The fear, of course, is that employers providing work-based pensions that are superior to the minimum contributions payable into personal accounts will "level down" their existing provision, at least in relation to new employees or for future accrual.

The White Paper cites evidence3 indicating that employers that contribute more than 3% view their pension scheme as an important recruitment and retention tool that they want to keep. Furthermore, among such employers contributing at this level which report that the introduction of personal accounts coupled to auto-enrolment would mean an increase in total pension contributions (presumably because they expect take-up to rise), only just over 1% said they would level down. Of those that claim they would level down, a substantial majority reported that they would level down to a contribution level above 3% of pay. However, 2% of all responding employers, where the introduction of personal accounts and auto-enrolment would mean an increase in total pension contributions, reported that they might close their scheme.

Regulatory reform

The White Paper also sets out certain key changes affecting current pension provision. From the same date as the basic state pension starts to be uprated in line with earnings (see below), no further accrual of protected rights will occur with the ending of contracting out on a money-purchase basis. This will apply to both occupational and personal pension schemes. The DWP will undertake further consultation on whether the current restrictions placed on the kind of annuities or pensions that must be secured by protected rights should be reformed or removed. There are no immediate plans to end or change the basis on which occupational pension schemes can contract out on the reference-scheme test basis: DB contracting out is said to be the subject of "ongoing review".

The White Paper also confirms that the government will progress its plans to allow trustees to convert guaranteed minimum pension (GMP) rights built up between 1978 and 1997 into an actuarially equivalent benefit. Legislation to do so will be introduced "as soon as a suitable opportunity arises". The White Paper does not discuss any particular legal problems that might need to be overcome.

It also follows from the introduction of personal accounts that it may well no longer be necessary for employers to designate a stakeholder pension scheme. The government will undertake a review of this requirement. However, given that in order for an employer to be exempt from having to auto-enrol employees into the personal account scheme, it must not only instead make equivalent contributions to a stakeholder plan, personal pension or DC occupational scheme, but also, in doing so, take into account that scheme's charging structure, all "empty shell" stakeholder pension schemes that receive no employer contribution would fall by the wayside in any case.

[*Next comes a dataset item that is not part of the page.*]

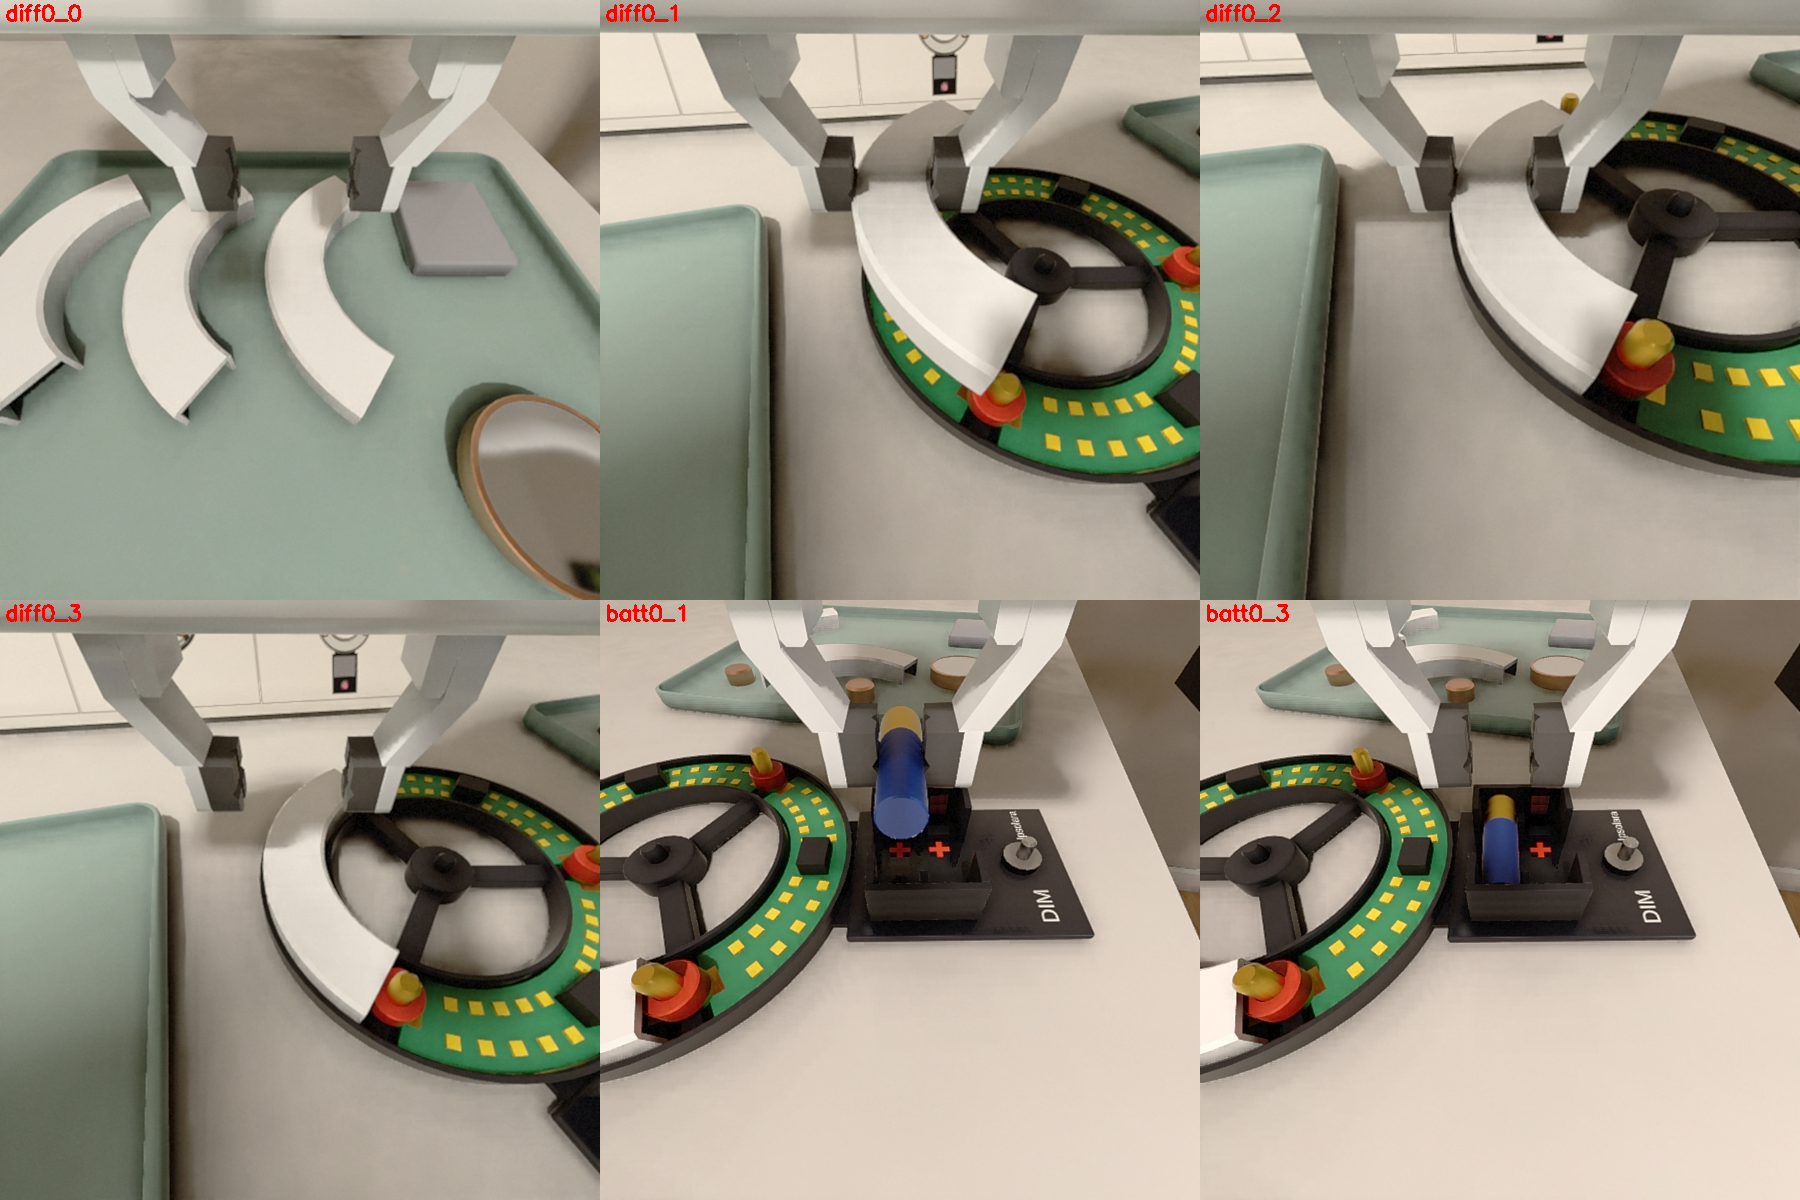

The DWP is also planning a rolling deregulatory review of pensions regulation that involves re-examining the following provisions:

  • mandatory indexation of pensions in payment;
  • member-nominated trustees;
  • administrative and internal control requirements;
  • restrictions on changes to accrued rights;
  • payments to employers where surplus funds exist;
  • deemed buy-back (an option open to scheme members in relation to scheme wind ups begun after 6 April 1997 to have their contracted-out rights bought back into the state second pension); and
  • internal dispute resolution.

The White Paper makes the observation that "reforms in some of these areas (for example, further reform of the requirement to apply price indexation to pensions in payment) could have the scope to make a significant difference to the costs of running an occupational pension scheme." Removing the legislative requirement for DB schemes to provide statutory indexation to pensions in payment, even if this were restricted just to future service, would undoubtedly reduce current deficits. This could also be so if, in practice, increases continued to be payable but on a discretionary basis. Such a decision, however, might also be likely to provoke great hostility among scheme members.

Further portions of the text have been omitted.